On December 9, Johnson & Johnson announced Phase 3 MajesteC-3 clinical data for its self-developed BCMA/CD3 dual antibody (Tecvayli) combined with CD38 monoclonal antibody (Darzalex) at the ASH2025 conference.
In terms of main clinical endpoints, the 36-month PFS rate in the Tec-Dara combination treatment group reached 83.4%, the control group DPD/DVD reached 29.7%, and the DPD/DVD median PFS in the control group reached 18.1 months. The Tec-Dara combination treatment group had not yet reached, and HR reached 0.17, which significantly mitigated disease progression.
It is worth mentioning that compared to the legendary BCMA CAR-T drug Carvykti, the 34-month long-term follow-up study of the similar study CARTITUDE-4 released last year, its 30-month median PFS rate was 59.4%, which is clearly lower than the treatment data for Tec-Dara's current combined treatment group. Also, compared with Carvykti's 34-month follow-up data, the Tec-Dara combination treatment group has surpassed its 84.6% response rate and 76.4% OS rate, and is consistent with Carvykti in terms of negative residual lesion rate.
In this context, the Tec-Dara combination treatment group is still a 100% equity product of Johnson & Johnson as a spot product, so there is a “benefit-oriented resource bias” by Johnson & Johnson on this combination therapy in the market, which is an important reason affecting the valuation of Legendary Biotech and causing its stock price to plummet.
It is easy to see that the market's relationship between the Tec-Dara combination treatment group and Carvykti is a competitive relationship by default, but in reality, as the timing of application of CAR-T and bispecific antibody therapy in the treatment process advances, the question of the optimal order of use becomes more critical. From an immunological point of view, continuous exposure to bispecific antibodies may cause T cell depletion, which in turn affects the efficacy of subsequent CAR-T treatments. Furthermore, “treatment-free intervals” (treatment-free intervals) are also a major advantage of CAR-T treatment.

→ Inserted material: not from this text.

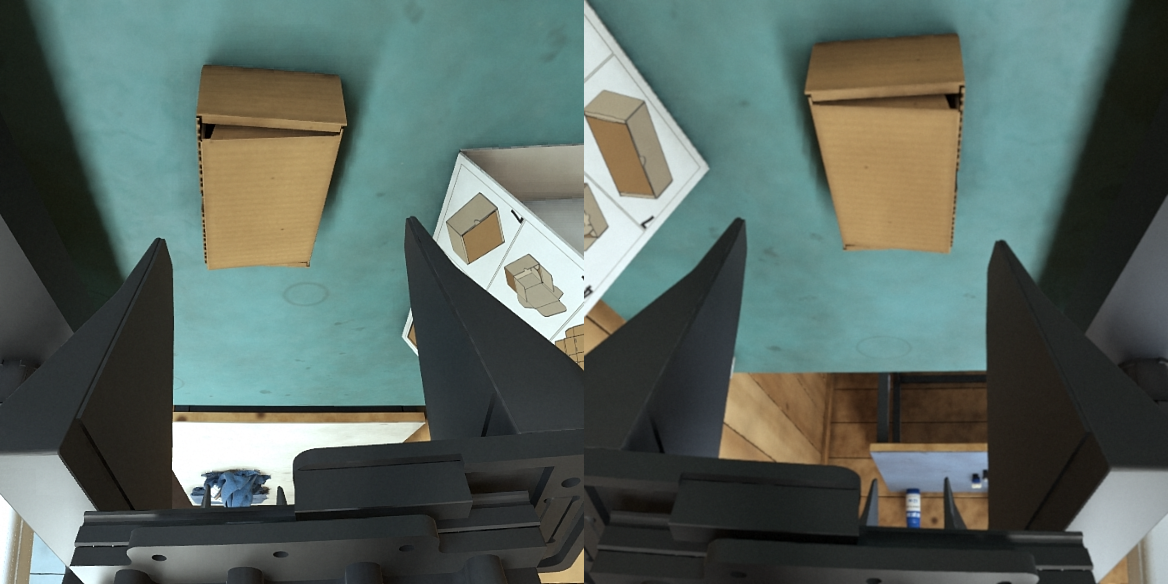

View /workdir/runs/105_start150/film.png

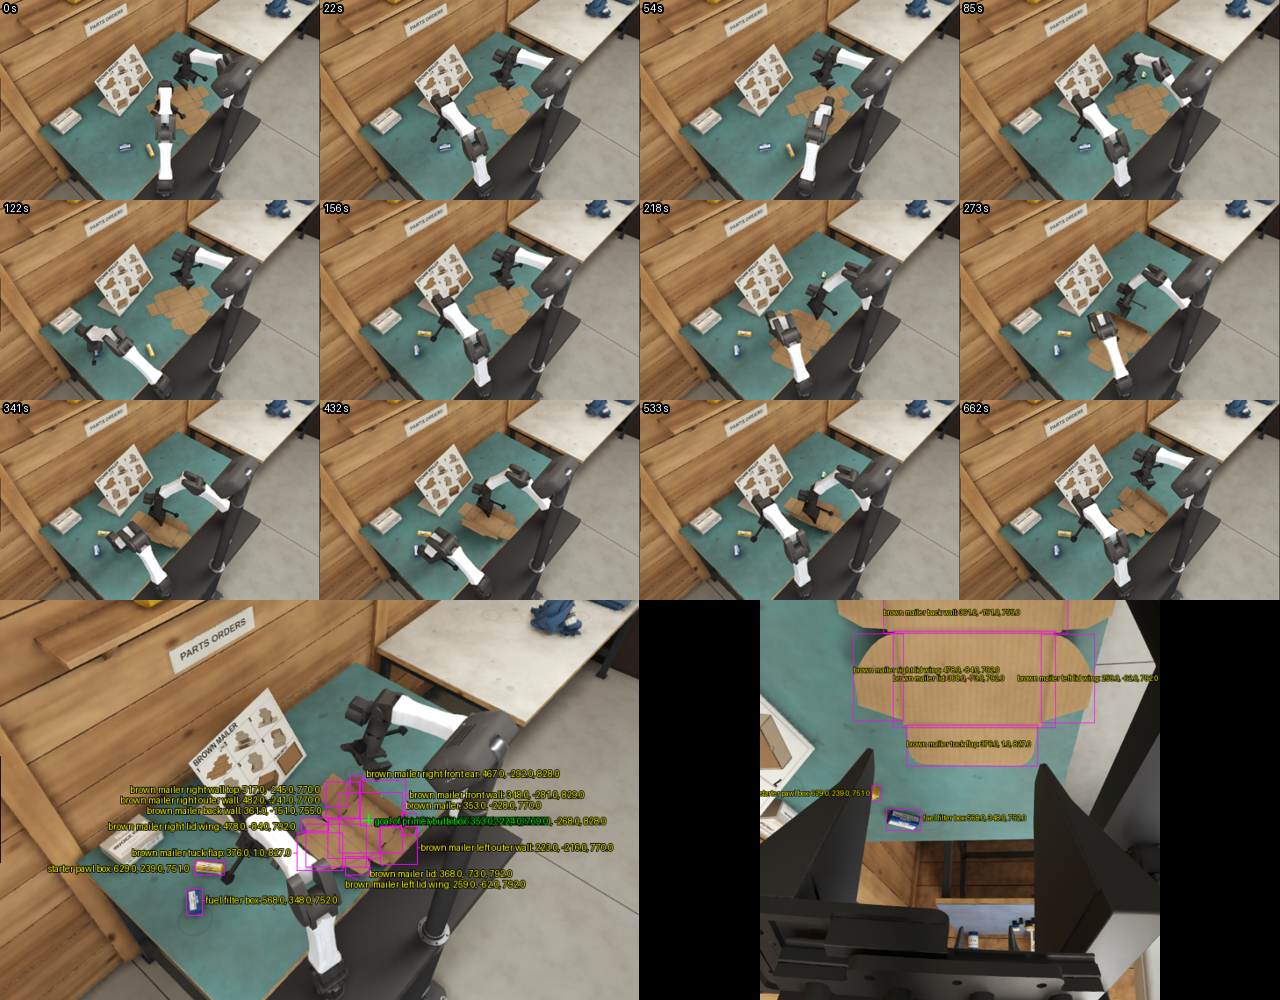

On the other hand, Gilead has now joined hands with ArcellX to enter MM indications, and key phase II clinical data for its product Anito-cel has been read. Although the clinical performance of Anito-cel is far less than that of Carvykti, which has completed the Cartude-4 clinical study for more advanced 2-4 line treatments, there is little chance of a “stepping on the head” in the short term, but its safety potential still makes the market worry that future pricing power and market share of CARVYKTI in the indication market will be affected by competition, monopoly price or premium Big discount.
However, in the context of the high pricing and long-term maintenance value of MM drugs, if Johnson & Johnson wants to maintain an advantage in the CAR-T treatment market for this indication, Carvykti is undoubtedly the only option available, and the emergence of the Tec-Dara combination treatment group is more like another weight for Johnson & Johnson in the MM market. Adding the two products can only further stabilize Johnson & Johnson's market advantage, and this will not affect the pace at which Johnson & Johnson exploits Carvykti's potential. Judging from this logic, the current market sales rate of Legendary Biotech, which has gone through a sharp decline, is only 4.26 times, which is far lower than the industry average of 9.27 times. It is clearly very attractive to investors who are optimistic.